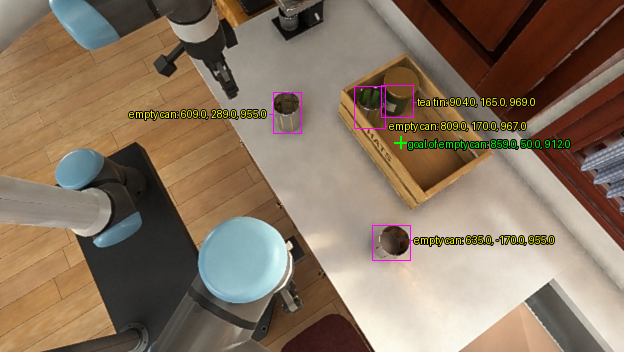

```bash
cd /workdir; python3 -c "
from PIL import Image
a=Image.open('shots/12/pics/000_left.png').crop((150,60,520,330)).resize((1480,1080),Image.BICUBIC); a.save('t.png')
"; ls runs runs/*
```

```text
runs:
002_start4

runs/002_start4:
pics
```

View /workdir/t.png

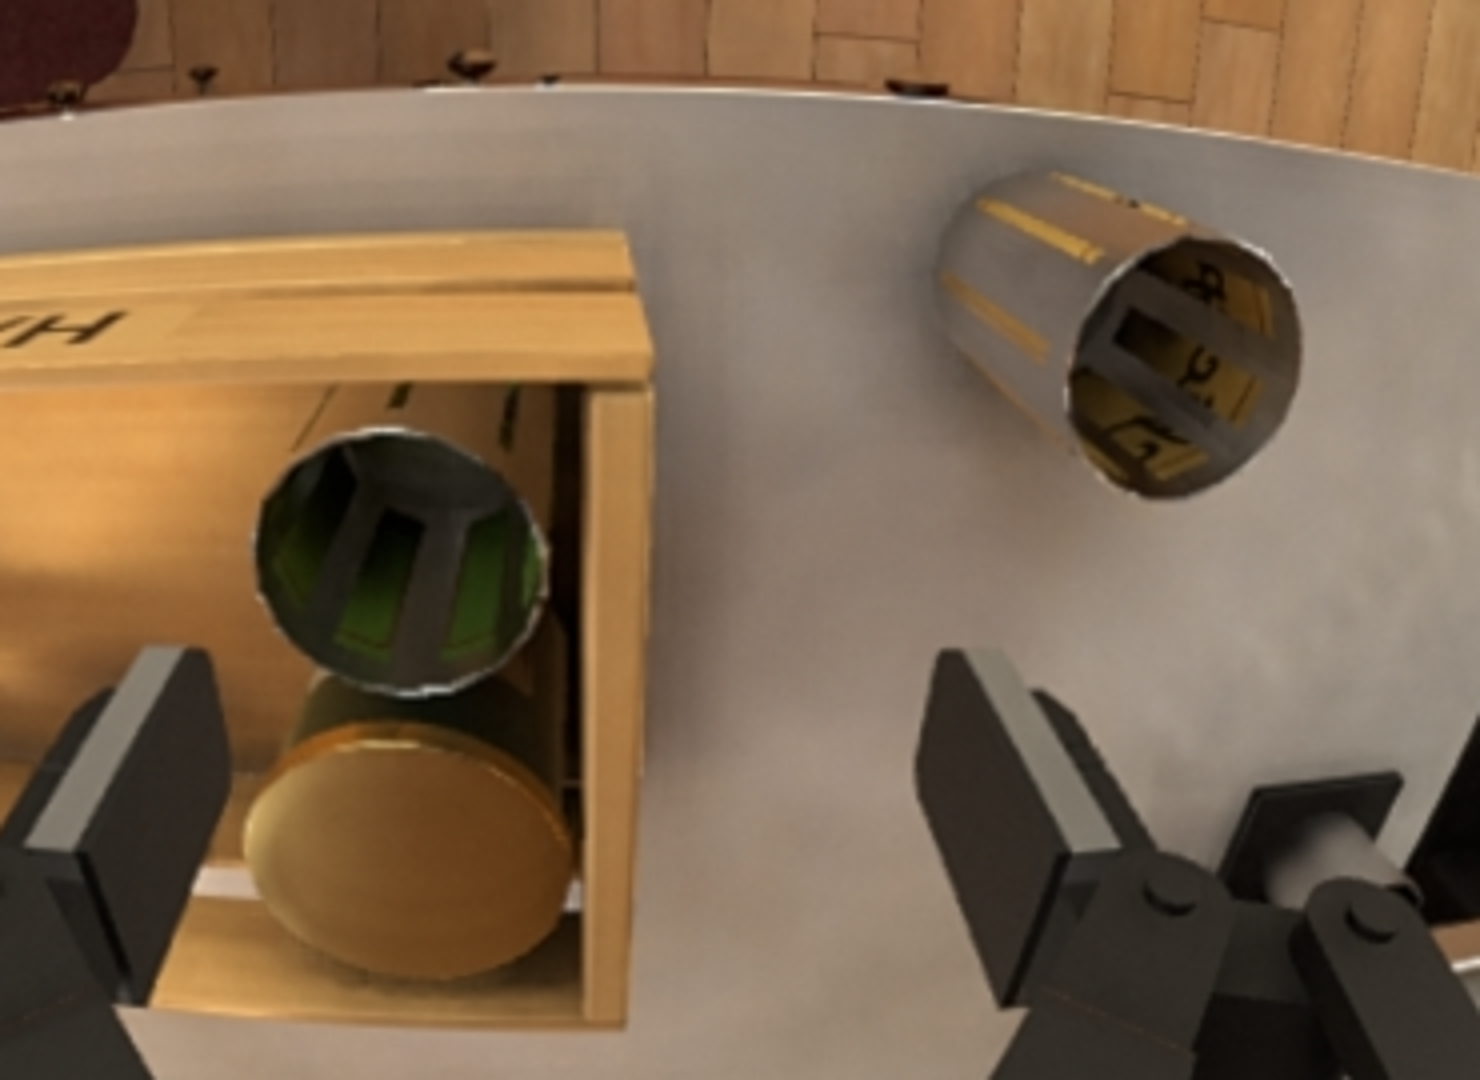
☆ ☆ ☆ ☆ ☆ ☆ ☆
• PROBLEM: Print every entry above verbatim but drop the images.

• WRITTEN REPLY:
```bash
cd /workdir; python3 -c "
from PIL import Image
a=Image.open('shots/12/pics/000_left.png').crop((150,60,520,330)).resize((1480,1080),Image.BICUBIC); a.save('t.png')
"; ls runs runs/*
```

```text
runs:
002_start4

runs/002_start4:
pics
```

View /workdir/t.png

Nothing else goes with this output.